Meyerbeers zweite italienische Oper, komponiert für Turin, geht zurück auf Metastasios Semiramide riconosciuta (Die wiedererkannte Semiramis), einen der im 18. Jahrhundert meistvertonten Operntexte. In Turin pflegte man damals – es waren die Jahre der Restauration – den Rückbezug auf die alte Opera seria als regionalen Sonderweg. Dabei ging es um die Aura des Sujets. Die verwickelte Intrigenhandlung des Originals um die sagenumwobene babylonische Königin wurde massiv gekürzt und der aktuellen rossinischen Gesangsoper angepasst. Sehr interessant ist die Introduktion, die mit dem Auftritt der Protagonistin (die üblicherweise erst später mit einer Arie eingeführt wird) einen neuen Typus der Großszene repräsentiert, der mit dem Namen des Komponisten verbunden wurde („Introduzione alla Meyerbeer“).

Critical edition

  • Schon zu Beginn dieses Jahrhunderts galt die Partitur im 2. Weltkrieg als verschollen. Eine unbekannte Manuskriptkopie, die zu Beginn des 20. Jahrhunderts direkt von der autographen Partitur Meyerbeers in Berlin angefertigt wurde, ist kürzlich in der Library of Congress, Washington D.C., erschienen.
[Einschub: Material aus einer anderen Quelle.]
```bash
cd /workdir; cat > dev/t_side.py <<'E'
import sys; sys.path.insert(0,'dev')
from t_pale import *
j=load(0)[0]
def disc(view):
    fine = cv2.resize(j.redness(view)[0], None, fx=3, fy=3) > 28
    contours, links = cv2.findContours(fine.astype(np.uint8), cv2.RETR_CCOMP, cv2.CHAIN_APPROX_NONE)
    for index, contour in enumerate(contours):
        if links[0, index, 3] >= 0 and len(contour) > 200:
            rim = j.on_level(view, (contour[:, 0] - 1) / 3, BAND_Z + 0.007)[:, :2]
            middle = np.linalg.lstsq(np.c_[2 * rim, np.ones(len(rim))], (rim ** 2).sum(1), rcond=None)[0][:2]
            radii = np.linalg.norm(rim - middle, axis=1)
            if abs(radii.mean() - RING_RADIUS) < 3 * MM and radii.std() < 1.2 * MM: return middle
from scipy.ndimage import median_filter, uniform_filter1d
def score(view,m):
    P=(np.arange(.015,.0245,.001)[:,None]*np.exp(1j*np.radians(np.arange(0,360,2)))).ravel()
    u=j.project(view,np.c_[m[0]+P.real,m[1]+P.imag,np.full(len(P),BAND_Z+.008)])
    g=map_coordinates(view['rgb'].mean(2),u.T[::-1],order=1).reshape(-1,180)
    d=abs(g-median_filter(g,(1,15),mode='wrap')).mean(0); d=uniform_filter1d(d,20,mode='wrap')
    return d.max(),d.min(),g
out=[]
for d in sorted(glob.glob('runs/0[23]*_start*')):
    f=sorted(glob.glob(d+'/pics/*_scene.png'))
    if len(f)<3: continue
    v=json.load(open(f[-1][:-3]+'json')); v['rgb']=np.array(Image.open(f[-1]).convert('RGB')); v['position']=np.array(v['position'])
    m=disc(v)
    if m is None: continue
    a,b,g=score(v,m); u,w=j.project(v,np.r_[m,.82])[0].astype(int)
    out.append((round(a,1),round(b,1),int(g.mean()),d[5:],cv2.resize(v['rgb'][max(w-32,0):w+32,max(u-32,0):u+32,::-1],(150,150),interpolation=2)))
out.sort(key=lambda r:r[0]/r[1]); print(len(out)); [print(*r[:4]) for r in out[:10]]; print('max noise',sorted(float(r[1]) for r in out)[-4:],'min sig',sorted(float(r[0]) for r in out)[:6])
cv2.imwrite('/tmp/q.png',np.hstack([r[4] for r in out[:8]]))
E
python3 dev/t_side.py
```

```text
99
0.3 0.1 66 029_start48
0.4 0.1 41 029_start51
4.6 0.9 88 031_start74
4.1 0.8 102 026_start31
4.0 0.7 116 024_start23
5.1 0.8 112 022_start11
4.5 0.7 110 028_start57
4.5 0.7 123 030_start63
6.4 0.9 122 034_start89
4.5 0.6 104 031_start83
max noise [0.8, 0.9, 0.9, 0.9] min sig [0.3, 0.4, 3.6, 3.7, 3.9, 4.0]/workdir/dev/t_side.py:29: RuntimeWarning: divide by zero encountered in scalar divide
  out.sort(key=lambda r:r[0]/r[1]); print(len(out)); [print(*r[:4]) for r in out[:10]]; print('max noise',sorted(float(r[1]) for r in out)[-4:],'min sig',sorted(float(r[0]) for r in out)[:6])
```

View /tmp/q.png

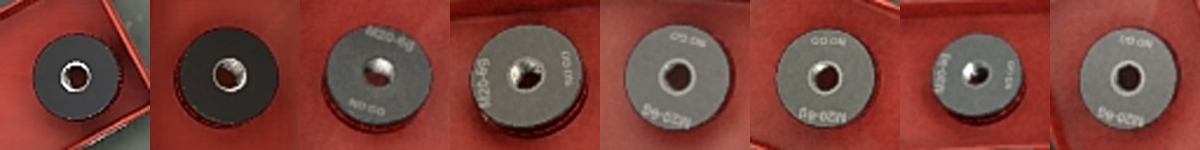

  • Mit Hilfe des Original-Librettos und einiger genauer Beschreibungen in den Rezensionen dieser Zeit war es möglich, die gesamte Musik der Uraufführung wiederzufinden.
  • Außerdem konnte die Partitur mit der richtigen Ouvertüre versehen werden (die in der wiedergefundenen Quelle fehlt): Sie war der vorherigen Oper Romilda e Costanza entliehen worden.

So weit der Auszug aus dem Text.